Published 13 December 2016

Saudi Arabia, Kuwait, and Qatar have been supporting fundamentalist preachers and groups in Germany, German foreign and domestic intelligence agencies said Monday. Religious organizations from those three countries, some connected to these countries’ governments, have been sending preachers to Germany as well as financing the construction of mosques and schools. The German security services believe that there is a connection between the increase in Gulf States-funded fundamentalist activity in German, and the arrival in Germany of hundreds of thousands of Muslim refugees from Syria. The fear is that these refugees offer the Salafists easy targets for recruitment.

Saudi Arabia, Kuwait, and Qatar have been supporting fundamentalist preachers and groups in Germany, German foreign and domestic intelligence agencies said Monday. Religious organizations from those three countries, some connected to these countries’ governments, have been sending preachers to Germany as well as financing the construction of mosques and schools.
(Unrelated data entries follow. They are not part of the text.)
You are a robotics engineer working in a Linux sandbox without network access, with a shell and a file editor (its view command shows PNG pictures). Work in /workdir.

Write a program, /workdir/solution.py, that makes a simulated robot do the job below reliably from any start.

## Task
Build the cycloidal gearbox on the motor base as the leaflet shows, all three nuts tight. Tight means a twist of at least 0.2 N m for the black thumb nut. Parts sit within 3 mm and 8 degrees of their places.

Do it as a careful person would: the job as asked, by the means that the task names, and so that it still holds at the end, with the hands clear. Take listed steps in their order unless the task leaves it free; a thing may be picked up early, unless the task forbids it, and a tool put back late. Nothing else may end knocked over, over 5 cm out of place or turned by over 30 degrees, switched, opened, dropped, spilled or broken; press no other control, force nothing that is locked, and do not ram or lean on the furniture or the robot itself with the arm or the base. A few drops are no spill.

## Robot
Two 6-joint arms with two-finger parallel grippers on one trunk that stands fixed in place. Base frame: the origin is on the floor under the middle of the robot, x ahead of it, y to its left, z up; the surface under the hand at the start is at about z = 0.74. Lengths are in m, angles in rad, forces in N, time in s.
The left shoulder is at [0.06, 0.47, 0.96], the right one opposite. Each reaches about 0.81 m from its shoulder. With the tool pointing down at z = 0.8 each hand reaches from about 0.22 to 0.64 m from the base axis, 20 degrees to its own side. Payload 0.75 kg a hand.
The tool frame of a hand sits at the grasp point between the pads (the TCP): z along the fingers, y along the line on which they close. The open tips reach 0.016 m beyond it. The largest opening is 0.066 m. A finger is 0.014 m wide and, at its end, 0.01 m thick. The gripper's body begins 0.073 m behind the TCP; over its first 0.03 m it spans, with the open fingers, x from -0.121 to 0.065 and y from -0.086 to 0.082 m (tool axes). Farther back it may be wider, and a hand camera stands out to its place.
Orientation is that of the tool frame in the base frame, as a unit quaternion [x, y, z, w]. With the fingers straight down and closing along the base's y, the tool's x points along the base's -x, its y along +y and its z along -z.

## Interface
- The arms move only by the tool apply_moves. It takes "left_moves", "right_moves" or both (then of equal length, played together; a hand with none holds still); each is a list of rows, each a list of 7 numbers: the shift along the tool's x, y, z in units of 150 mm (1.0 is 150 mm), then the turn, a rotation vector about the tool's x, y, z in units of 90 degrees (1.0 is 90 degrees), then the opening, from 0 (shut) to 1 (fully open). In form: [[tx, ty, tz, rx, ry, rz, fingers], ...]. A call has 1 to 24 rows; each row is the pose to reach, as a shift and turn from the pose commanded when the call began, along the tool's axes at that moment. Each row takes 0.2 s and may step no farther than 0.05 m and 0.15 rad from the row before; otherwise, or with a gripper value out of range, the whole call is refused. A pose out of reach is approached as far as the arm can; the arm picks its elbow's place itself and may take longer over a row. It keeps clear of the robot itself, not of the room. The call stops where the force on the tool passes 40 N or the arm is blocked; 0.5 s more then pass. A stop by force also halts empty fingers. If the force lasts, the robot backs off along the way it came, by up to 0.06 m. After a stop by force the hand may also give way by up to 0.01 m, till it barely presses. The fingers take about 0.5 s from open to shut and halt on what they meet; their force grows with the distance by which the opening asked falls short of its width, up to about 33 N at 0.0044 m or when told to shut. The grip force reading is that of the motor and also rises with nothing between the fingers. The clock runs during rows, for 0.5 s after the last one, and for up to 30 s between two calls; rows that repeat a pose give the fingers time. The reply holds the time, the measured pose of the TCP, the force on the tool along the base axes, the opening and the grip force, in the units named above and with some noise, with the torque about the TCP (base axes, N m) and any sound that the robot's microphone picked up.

The Süddeutsche Zeitung reports that the goal of the fundamentalist religious groups in supporting Salafist missionary activities, is to spread the ultraconservative version of Islam in Germany.

The German authorities say that there are currently 9,200 people involved in Salafist-related activity in Germany. The intelligence and law-enforcement agencies worry that the Gulf States-funded Salafist missionary activity would increase the numbers of Germans who follow the fundamentalist interpretation of Islam.

The German security services believe that there is a connection between the increase in Gulf States-funded fundamentalist activity in German, and the arrival in Germany of hundreds of thousands of Muslim refugees from Syria. The fear is that these refugees offer the Salafists easy targets for recruitment.

Possible government ties
The Local notes that the German government has urged the Saudi government to stop supporting radical Islamists in Germany, but that Saudi Arabia has insisted that its religious organizations are a “stronghold” against ISIS.

The German intelligence services dismiss that Saudi clam that the religious organizations are independent, saying that the religious groups behind the missionary activity in Germany “are closely linked with state posts in their countries of origin.”

The German intelligence agencies, however, stressed that there was no evidence that the religious groups support “violent Salafist structures and networks.”

Influence in schools and real estate
The German security agencies named three religious organizations active in Germany which are supported by states in the Gulf: the Shaykh Eid Charity Foundation from Qatar; the Muslim World League from Saudi Arabia, and the Revival of Islamic Heritage Society (RIHS) from Kuwait.

The German domestic intelligence service found that in the case of RIHS there was “essentially no difference”  between its missionary work and the spreading of jihadist ideology.

In 2012, the group has bought into a German real estate firm, and used the firm to build a Salafist center in the southern German town of Fellbach. The center was planned as a platform from which the group could expand its missionary operations in southern Germany, but the town passed a measure blocking RIHS from using the building for the purpose of spreading religious ideology.

The united States has banned RIHS in 2008 on suspicion that it was supporting terrorist organizations.

In recent weeks, the German authorities have conducted several raids on offices of different Salafist organizations. Last month, the German Interior Ministry banned the Salafist group True Religion, which spread fundamentalist theology in German city centers.